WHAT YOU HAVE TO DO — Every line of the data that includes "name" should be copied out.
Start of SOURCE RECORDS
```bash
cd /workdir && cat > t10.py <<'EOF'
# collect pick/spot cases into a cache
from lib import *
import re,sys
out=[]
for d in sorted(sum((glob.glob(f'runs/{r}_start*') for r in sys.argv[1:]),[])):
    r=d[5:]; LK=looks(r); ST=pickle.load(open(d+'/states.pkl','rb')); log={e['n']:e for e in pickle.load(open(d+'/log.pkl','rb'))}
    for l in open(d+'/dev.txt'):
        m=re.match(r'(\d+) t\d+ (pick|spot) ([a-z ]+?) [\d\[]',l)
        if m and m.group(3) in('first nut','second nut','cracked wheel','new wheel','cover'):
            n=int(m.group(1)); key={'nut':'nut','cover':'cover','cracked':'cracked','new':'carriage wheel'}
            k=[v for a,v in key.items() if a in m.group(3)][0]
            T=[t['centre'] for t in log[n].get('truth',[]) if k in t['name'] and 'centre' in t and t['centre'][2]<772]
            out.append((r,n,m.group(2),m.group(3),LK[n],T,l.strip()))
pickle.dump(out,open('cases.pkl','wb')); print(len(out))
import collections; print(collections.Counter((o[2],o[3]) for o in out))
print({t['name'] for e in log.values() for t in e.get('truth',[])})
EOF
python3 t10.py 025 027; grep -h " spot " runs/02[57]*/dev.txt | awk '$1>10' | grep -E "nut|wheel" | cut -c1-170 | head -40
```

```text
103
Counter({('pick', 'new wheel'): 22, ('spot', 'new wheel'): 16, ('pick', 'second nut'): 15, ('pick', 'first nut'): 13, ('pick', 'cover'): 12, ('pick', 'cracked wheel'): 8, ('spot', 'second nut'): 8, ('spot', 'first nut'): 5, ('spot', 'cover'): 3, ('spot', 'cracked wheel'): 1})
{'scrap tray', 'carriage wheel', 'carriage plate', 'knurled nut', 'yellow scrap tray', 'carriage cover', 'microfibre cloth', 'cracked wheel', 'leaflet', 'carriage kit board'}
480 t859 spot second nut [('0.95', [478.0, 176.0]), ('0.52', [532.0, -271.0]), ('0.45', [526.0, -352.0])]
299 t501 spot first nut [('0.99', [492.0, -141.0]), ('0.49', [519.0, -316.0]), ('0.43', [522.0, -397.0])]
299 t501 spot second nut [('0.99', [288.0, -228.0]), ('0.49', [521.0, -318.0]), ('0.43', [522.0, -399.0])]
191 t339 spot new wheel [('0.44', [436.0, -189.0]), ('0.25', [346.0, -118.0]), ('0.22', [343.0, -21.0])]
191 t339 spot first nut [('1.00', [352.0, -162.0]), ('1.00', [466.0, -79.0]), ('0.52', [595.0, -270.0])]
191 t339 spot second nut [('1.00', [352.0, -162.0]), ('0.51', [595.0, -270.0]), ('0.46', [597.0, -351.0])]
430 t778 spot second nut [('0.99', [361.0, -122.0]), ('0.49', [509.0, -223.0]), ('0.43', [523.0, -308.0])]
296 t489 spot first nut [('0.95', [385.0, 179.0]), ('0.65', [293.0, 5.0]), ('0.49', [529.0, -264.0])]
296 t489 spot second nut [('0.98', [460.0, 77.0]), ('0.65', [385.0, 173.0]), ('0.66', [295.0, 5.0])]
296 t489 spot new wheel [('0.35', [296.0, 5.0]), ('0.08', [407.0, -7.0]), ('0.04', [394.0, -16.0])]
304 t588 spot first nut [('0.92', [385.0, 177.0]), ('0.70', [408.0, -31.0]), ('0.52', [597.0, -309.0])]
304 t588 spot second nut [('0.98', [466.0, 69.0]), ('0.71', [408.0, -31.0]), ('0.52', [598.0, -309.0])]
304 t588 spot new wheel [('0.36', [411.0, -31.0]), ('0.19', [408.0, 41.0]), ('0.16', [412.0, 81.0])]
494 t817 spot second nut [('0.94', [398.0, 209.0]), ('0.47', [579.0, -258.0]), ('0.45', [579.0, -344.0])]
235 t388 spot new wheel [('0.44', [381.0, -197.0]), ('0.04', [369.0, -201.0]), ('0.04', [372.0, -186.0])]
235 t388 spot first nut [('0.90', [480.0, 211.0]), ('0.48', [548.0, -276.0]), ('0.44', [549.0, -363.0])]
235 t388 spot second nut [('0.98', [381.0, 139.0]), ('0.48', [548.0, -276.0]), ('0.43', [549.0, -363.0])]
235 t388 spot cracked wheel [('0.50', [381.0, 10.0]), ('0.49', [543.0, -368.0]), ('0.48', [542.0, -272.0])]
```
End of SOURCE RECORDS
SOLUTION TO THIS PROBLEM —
            T=[t['centre'] for t in log[n].get('truth',[]) if k in t['name'] and 'centre' in t and t['centre'][2]<772]
print({t['name'] for e in log.values() for t in e.get('truth',[])})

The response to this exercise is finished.